Sur 75 électeurs du FN de ma commune, je dois en connaître 30

Publié le 03 mai 2002

Depuis cinquante-deux ans, il tient la pompe à essence de Francescas, ancien bourg du XIe siècle du pays d'Albret, nichée au coeur du Lot-et-Garonne rural. Raymond Soucaret, 79 ans, est un peu la gloire de son village, 750 habitants. Normal, c'est le maire. Et un maire à la fois pompiste, exploitant agricole, tour à tour conseiller général et régional et sénateur pendant vingt ans, ça ne court pas les campagnes. Sa grande fierté, pour les dernières élections : être l'un des rares de son canton à avoir vu Chirac devancer Le Pen dans le seul département en Aquitaine qui ait accordé au leader frontiste la première place au premier tour. « Je leur ai dit : votez utile ! », sourit-il, avec son accent rocailleux... L'injonction a payé, dans une certaine mesure. La lame de fond protestataire a creusé son sillon jusqu'aux terres d'Henri IV. Et monsieur le maire, comme les autres, a été interloqué de voir les bulletins FN s'entasser sur le bureau de dépouillement. Un vote qui ne dit pas son nom, dans une contrée de taiseux où tout le monde se connaît, où la pudeur fait loi et dicte aux mécontents et aux désespérés, non pas de battre bruyamment les pavés, mais de s'exprimer dans le secret de l'isoloir... « Sur 75 électeurs du FN dans ma commune, je dois en connaître 30, soupire-t-il, dépité. Avant, je pouvais mettre un bulletin de vote sur chaque tête ! Maintenant, avec le renouvellement des populations, le brouillage des cartes politiques, c'est difficile... » Difficile de se dire que, « sans doute, beaucoup d'agriculteurs ont voté Le Pen », que des communistes, qui faisaient 20 % ici dans les années 1970, ont pu tomber, eux aussi, dans l'escarcelle de l'extrême droite. « C'est simple, je connais une famille dans un petit village de 70 habitants, à côté, qui a toujours voté pour le PCF. Là-bas, Robert Hue n'a recueilli aucune voix. Et pourtant, ils ont voté. Devinez pour qui ? »

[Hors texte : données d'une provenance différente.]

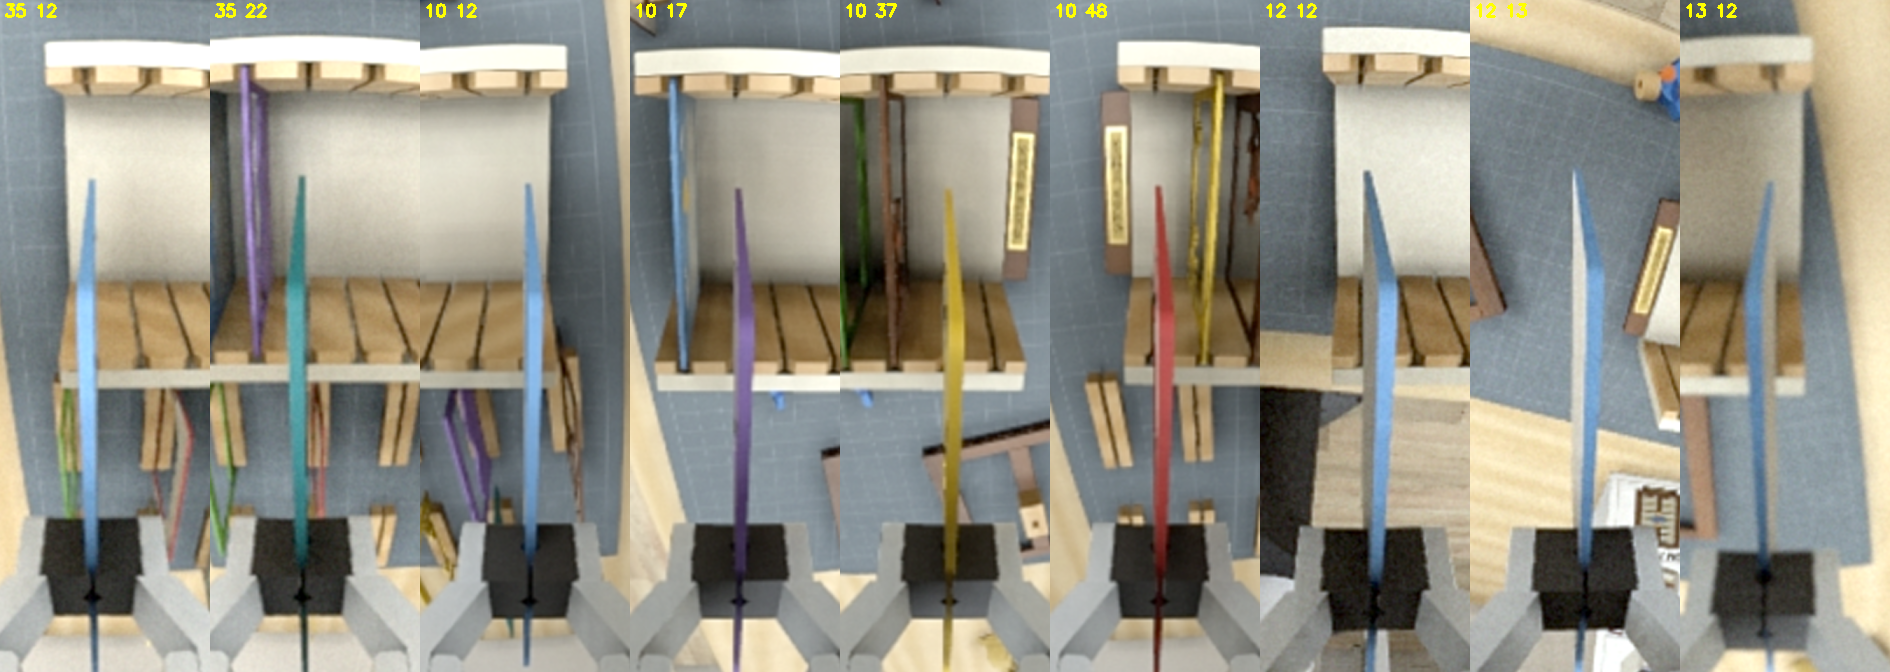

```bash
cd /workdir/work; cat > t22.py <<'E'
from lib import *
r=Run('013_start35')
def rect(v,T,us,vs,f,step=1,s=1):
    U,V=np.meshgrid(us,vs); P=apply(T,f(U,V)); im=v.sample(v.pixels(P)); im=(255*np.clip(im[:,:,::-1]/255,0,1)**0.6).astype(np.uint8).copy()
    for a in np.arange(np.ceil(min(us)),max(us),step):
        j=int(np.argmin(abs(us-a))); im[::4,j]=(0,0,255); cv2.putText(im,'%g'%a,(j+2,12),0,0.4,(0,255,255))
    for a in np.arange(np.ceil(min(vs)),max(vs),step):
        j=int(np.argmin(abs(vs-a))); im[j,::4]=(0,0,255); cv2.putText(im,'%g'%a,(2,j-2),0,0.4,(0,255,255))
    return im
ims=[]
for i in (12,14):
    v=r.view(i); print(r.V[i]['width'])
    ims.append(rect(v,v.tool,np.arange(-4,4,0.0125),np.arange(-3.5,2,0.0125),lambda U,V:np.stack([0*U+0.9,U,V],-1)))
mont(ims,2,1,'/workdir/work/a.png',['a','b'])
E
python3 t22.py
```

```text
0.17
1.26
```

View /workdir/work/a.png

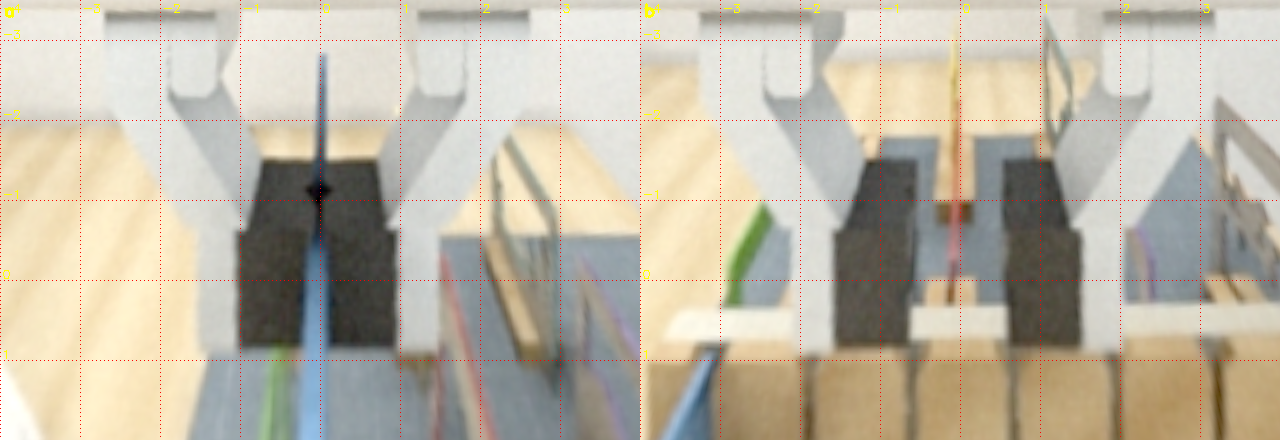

Alors adieu le Lot-et-Garonne « rad-soc »... Voici revenu le temps de la contestation et les relents poujadistes, qui ont fait élire trois députés en faveur du papetier de Saint-Céré en 1956. Pour le maire de Francescas, radical valoisien pure souche, qui a voté Chirac, les explications sont simples : la cristallisation d'un sentiment de rejet à l'encontre de la population maghrébine - du moins dans sa dernière génération - venue renforcer la main-d'oeuvre des cultures maraîchères, le ras-le-bol des artisans, « mécontents des 35 heures ». Et surtout celui des paysans qui, « pour la plupart ici, sont au bord du dépôt de bilan, accablés de charges, menacés par la sécheresse, exploités par la grande distribution, en train de tout faire crever... ». Silence. Raymond Soucaret s'attarde. « Il faut les comprendre, vous savez, c'est pas un vote politique. » Les respecter, aussi. « Les agriculteurs ne sont pas des gens instruits, mais ils sont pas plus cons que les autres. Au contraire, ils sont au contact des réalités de tous les jours », appuie-t-il.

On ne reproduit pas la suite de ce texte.